I hope this helps, @SPRADA1. Please let me know if there's anything else.

SPRADA1 commented 3 years ago

Thanks for your detailed answer! I see your point...is it related to the concept of "reduced homology"? I will write the same issue in the Ripser repo anyway so we have all the information :) Thanks again!

rosswsweet commented 3 years ago

I'm not convinced that the issue is entirely due to the two closest points. The homology class associated to one of those points will vanish, but the other does not.

I'm seeing this issue as related to the threshold.
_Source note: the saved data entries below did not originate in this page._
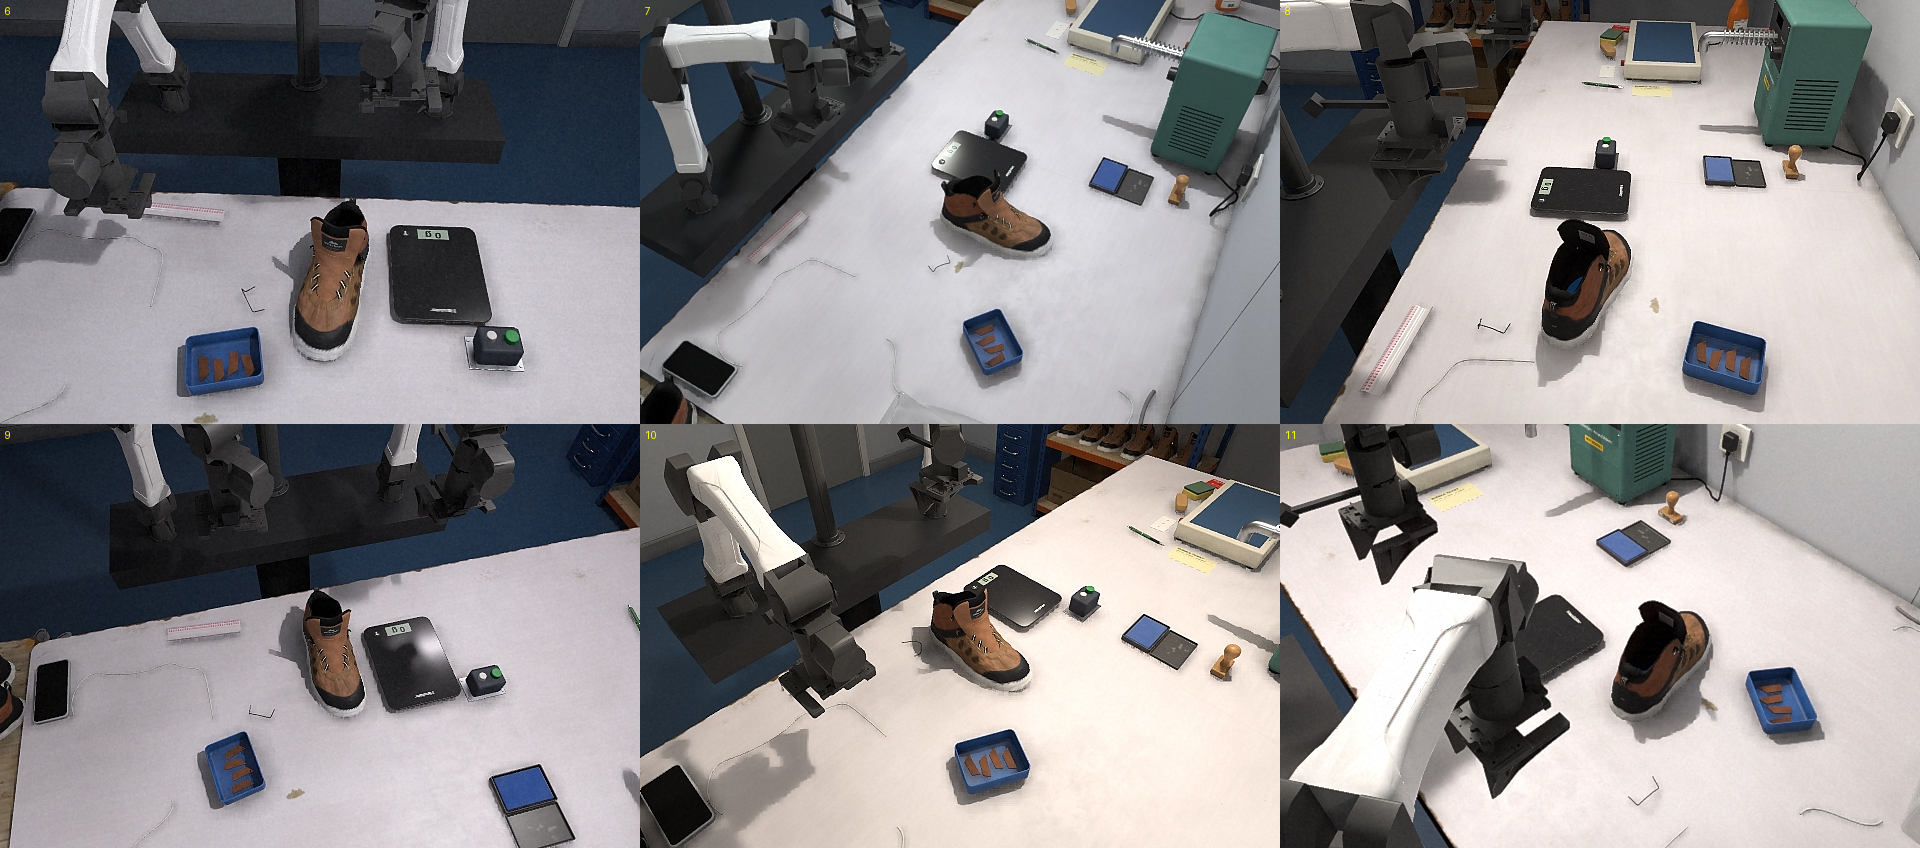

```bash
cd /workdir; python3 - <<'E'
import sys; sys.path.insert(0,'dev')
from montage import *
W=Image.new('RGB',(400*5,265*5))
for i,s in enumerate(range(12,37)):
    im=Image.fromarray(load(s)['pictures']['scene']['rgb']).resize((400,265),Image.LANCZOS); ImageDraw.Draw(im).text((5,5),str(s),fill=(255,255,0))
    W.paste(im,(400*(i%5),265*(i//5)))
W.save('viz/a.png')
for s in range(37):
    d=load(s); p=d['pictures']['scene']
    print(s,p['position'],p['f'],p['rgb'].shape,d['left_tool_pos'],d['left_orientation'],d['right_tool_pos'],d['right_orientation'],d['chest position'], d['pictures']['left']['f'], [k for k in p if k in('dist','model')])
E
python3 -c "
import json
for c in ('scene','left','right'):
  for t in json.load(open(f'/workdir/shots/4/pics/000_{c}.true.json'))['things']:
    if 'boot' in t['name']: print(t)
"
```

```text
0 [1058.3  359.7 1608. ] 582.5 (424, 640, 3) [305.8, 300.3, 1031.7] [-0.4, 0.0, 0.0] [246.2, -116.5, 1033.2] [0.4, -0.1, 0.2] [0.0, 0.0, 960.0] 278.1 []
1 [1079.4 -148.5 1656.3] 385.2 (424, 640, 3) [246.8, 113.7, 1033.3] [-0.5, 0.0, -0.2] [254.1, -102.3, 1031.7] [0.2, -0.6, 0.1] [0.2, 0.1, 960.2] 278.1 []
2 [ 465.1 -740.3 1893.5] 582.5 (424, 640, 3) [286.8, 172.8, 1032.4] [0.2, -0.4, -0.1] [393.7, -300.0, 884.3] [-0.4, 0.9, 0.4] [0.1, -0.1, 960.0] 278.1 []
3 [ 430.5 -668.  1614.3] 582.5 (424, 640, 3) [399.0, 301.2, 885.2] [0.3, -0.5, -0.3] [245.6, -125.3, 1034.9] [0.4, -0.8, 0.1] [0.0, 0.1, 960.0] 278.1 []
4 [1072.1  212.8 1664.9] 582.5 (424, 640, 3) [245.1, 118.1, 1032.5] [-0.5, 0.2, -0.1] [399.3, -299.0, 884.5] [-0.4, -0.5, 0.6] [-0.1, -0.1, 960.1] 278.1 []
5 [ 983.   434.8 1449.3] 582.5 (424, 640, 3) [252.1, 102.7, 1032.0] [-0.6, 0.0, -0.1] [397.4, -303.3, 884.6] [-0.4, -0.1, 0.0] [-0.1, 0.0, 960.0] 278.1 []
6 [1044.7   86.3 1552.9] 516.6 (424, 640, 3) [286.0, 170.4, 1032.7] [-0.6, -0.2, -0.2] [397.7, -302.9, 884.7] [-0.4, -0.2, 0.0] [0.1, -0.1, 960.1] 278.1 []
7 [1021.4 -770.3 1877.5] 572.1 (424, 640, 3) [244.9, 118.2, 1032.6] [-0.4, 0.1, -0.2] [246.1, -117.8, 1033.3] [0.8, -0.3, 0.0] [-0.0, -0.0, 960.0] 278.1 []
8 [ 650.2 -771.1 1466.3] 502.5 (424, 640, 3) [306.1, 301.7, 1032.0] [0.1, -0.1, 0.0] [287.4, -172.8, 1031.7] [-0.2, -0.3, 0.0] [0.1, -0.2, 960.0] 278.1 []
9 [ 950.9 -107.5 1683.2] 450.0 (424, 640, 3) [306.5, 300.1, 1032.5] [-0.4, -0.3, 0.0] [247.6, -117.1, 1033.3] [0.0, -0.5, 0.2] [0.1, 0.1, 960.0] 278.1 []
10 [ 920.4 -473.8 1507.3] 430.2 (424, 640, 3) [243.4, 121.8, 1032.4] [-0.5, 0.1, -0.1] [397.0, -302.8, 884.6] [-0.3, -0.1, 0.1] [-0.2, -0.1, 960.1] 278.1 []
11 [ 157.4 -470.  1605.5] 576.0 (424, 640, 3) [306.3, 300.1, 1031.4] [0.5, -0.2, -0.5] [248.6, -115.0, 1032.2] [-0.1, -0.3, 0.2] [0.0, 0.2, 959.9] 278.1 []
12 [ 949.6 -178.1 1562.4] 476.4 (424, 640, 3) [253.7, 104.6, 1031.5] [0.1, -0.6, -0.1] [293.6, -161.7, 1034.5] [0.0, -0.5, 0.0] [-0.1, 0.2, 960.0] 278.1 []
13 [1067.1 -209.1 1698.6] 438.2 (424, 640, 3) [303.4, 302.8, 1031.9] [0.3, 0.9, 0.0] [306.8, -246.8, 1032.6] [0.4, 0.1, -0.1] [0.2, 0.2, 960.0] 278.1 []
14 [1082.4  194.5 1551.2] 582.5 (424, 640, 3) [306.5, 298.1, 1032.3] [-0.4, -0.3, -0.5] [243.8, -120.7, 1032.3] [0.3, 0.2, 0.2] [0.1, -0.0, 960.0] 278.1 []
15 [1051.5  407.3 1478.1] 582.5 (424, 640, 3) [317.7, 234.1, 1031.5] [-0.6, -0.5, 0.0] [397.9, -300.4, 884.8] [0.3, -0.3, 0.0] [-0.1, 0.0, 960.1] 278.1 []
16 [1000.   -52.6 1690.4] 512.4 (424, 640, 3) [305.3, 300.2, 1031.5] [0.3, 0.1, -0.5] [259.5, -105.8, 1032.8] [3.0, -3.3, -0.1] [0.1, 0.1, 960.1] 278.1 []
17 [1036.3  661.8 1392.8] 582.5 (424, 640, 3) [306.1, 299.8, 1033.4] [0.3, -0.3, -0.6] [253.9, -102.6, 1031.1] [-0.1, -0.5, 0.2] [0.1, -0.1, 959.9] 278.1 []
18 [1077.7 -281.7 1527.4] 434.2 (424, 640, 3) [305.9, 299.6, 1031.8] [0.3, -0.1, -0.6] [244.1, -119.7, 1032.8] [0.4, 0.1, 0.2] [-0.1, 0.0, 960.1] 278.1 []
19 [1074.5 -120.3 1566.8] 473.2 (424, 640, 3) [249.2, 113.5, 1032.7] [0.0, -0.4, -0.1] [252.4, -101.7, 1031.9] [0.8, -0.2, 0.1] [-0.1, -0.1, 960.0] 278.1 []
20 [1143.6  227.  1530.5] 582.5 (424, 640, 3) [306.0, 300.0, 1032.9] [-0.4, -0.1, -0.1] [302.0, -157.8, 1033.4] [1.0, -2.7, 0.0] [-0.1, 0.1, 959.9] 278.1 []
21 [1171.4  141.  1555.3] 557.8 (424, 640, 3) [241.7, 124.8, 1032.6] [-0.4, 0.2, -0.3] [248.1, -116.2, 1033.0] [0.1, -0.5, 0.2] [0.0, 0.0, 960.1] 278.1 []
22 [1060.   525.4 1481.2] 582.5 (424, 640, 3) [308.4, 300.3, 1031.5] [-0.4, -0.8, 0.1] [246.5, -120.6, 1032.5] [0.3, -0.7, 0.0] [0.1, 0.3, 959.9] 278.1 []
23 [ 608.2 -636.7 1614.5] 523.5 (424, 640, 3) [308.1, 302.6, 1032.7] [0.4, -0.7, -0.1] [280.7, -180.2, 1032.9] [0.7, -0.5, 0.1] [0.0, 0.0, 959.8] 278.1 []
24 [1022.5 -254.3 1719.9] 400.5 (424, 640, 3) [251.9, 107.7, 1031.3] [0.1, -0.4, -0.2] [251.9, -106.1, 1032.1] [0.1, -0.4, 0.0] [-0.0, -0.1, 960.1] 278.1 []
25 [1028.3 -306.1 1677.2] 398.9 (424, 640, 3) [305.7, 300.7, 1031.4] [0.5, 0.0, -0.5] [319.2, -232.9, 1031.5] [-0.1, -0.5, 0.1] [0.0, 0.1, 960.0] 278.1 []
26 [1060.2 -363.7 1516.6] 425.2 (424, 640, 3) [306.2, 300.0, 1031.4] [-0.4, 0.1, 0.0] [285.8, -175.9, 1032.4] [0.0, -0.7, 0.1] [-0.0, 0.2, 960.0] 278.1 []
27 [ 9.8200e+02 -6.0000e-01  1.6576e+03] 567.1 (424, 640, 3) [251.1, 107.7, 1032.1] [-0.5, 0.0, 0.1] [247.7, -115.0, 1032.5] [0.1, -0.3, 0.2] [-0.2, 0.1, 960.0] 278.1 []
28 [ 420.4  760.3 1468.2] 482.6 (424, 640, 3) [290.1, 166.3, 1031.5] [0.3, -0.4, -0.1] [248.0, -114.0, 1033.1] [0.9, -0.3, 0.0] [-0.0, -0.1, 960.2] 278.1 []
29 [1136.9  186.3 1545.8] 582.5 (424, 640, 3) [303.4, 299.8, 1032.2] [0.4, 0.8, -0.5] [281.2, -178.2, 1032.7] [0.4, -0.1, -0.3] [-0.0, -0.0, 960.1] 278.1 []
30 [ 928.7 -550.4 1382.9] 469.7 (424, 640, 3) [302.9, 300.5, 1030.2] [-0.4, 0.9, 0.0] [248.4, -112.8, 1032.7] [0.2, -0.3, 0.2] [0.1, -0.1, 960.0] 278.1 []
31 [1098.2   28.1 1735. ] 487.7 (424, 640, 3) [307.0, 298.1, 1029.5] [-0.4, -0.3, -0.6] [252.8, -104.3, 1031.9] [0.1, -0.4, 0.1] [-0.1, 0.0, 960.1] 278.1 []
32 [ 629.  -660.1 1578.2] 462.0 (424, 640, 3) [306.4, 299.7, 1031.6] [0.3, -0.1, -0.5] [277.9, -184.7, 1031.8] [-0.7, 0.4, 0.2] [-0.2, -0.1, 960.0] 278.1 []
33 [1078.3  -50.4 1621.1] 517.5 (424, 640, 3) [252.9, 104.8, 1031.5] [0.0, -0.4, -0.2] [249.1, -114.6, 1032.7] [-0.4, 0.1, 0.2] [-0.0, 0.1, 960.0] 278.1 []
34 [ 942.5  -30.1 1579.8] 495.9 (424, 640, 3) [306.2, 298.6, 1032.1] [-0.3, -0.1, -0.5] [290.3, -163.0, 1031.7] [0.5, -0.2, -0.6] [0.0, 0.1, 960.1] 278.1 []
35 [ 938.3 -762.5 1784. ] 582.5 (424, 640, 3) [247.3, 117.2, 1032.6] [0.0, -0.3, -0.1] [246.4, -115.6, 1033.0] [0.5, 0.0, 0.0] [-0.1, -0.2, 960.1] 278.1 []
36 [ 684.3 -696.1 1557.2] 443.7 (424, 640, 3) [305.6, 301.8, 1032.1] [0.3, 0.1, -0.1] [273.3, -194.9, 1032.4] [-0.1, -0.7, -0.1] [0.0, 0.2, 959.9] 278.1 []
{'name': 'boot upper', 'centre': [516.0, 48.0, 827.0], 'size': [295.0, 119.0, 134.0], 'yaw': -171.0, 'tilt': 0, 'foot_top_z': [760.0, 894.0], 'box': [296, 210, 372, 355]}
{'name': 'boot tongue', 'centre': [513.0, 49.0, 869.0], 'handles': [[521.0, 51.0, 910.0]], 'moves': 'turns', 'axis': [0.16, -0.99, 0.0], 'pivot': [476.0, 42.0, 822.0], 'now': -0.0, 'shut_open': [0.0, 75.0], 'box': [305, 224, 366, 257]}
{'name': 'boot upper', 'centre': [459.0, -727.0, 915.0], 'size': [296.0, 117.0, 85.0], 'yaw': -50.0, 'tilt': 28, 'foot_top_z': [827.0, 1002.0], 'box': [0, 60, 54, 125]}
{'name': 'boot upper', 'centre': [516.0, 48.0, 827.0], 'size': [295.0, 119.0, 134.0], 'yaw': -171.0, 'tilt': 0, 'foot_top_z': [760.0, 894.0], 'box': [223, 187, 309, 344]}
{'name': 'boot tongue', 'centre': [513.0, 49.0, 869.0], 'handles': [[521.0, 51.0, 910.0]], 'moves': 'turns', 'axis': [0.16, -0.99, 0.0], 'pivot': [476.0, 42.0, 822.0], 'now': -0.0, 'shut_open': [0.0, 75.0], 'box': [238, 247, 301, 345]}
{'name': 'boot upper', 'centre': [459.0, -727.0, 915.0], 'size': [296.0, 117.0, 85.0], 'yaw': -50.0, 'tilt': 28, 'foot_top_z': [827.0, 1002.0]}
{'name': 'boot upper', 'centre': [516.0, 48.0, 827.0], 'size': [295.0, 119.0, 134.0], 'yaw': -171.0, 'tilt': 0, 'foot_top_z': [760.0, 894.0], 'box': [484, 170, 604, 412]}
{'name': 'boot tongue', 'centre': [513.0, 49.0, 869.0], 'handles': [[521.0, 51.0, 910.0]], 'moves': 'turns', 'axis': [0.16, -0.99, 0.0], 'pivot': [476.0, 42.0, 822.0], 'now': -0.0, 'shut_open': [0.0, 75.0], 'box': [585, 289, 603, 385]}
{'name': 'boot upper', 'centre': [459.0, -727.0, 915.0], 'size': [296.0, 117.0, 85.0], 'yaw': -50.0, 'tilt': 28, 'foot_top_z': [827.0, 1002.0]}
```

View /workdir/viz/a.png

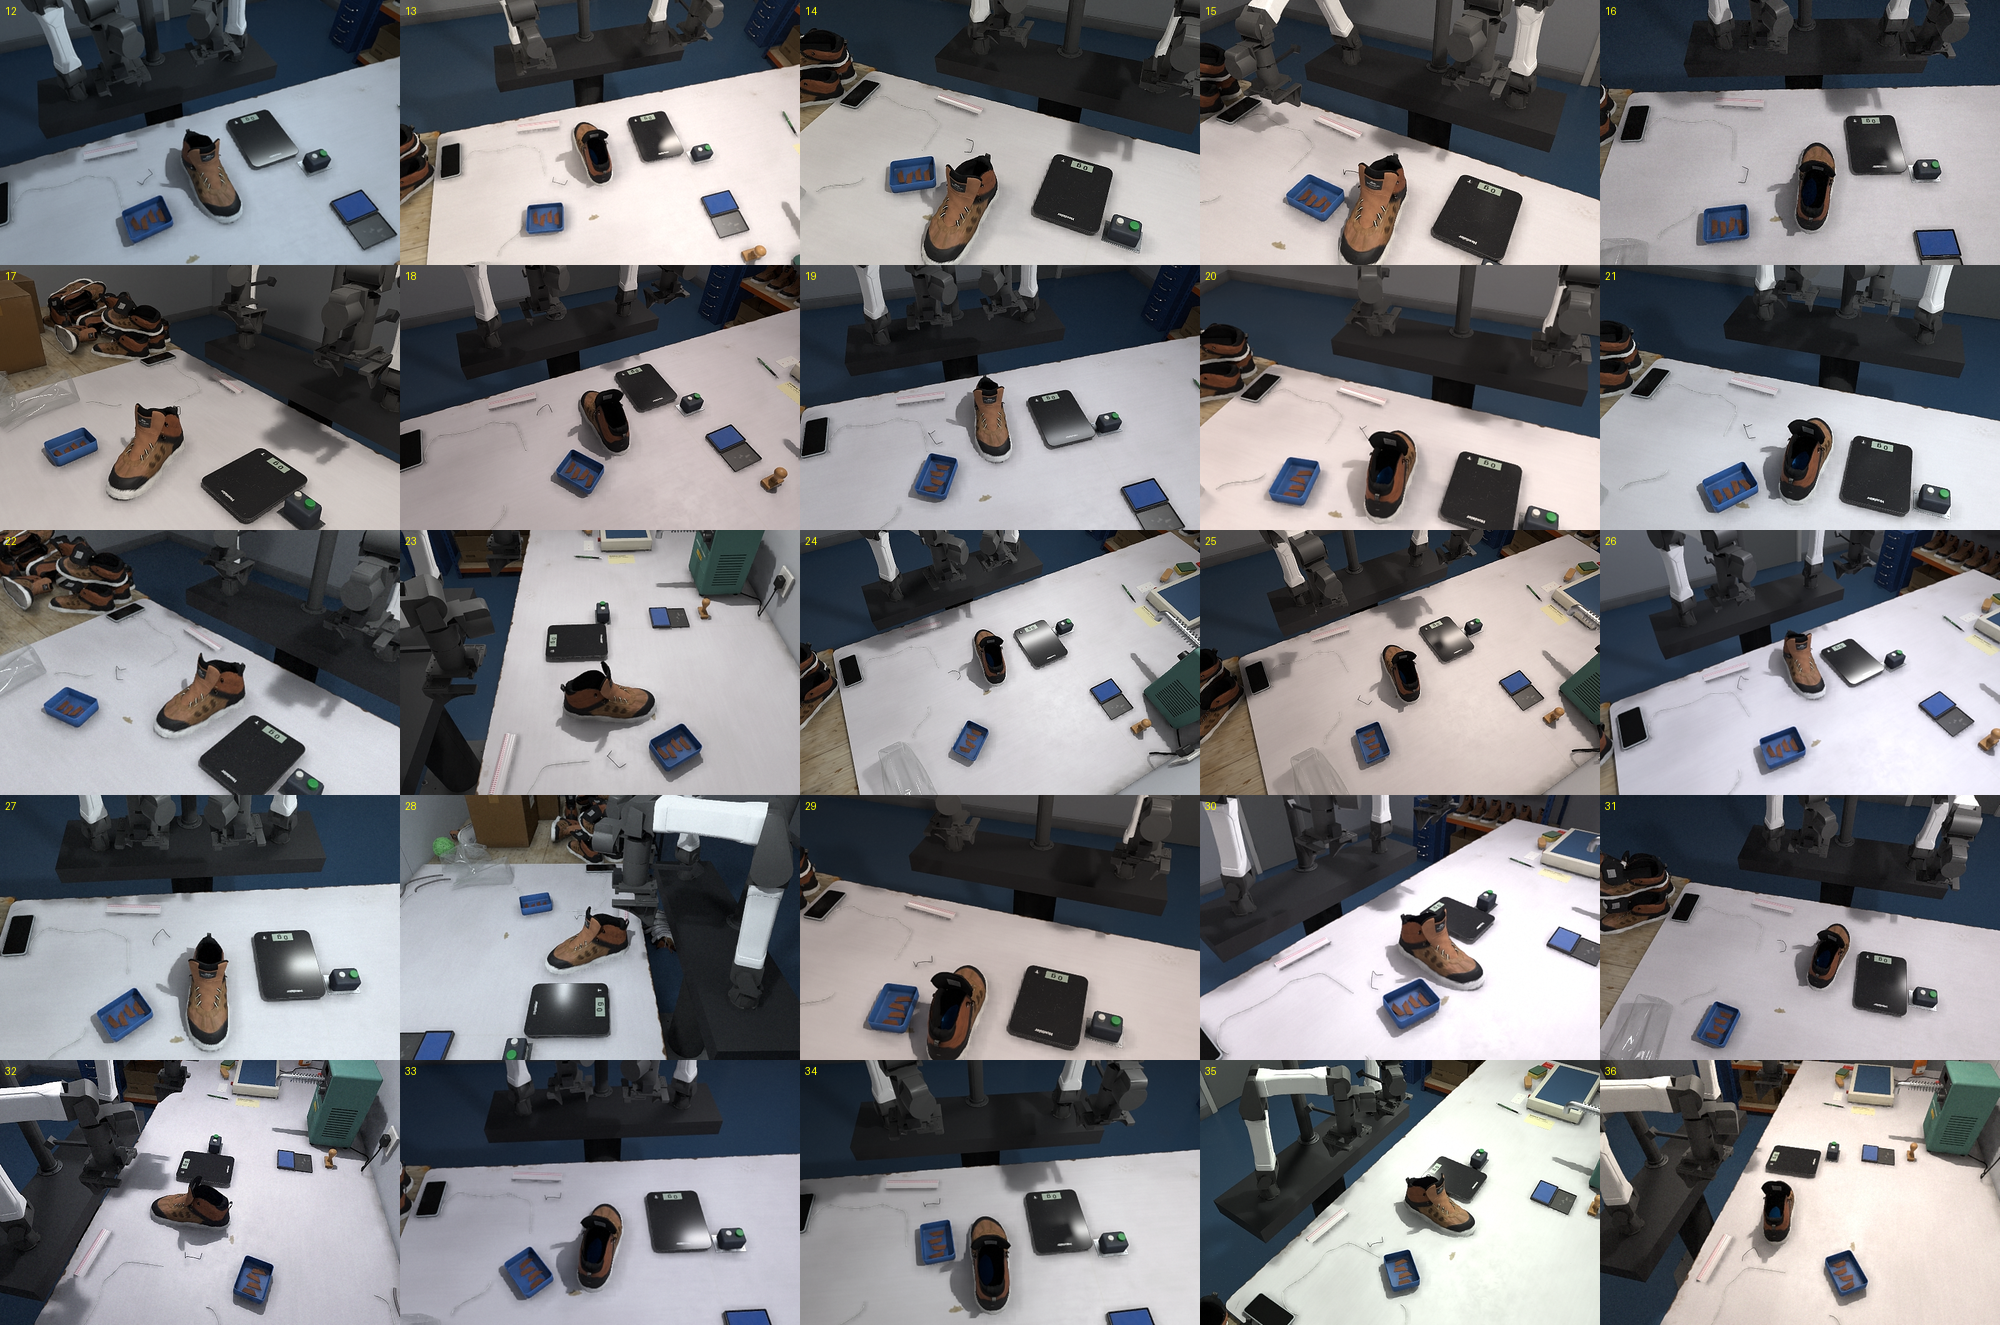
In a toy example with 12 points (see below), setting the threshold value of 5 should yield a homology class with a birth of 0 and a "death" at 5. Indeed, when this data is input in Ripser Live (live.ripser.org) with the settings "point cloud," dimensions "0 to 1" and threshold "5," the expected barcode is returned, with 12 bars for each homology class, with the longest going to the threshold value of 5. However, using TDAstats, the longest bar we get is just larger than 4.

Thank you for your work on this package!

x,y 3,4 1,3 2.4,2.8 1.2,2.5 2.3,1.6 1.22,1.48 5,1 6.5,6 7,6.4 7.4,5.6 8.5,6 8.2,5.2

rrrlw commented 3 years ago

I apologize for the late response. I will take a look shortly, thank you for bringing this up!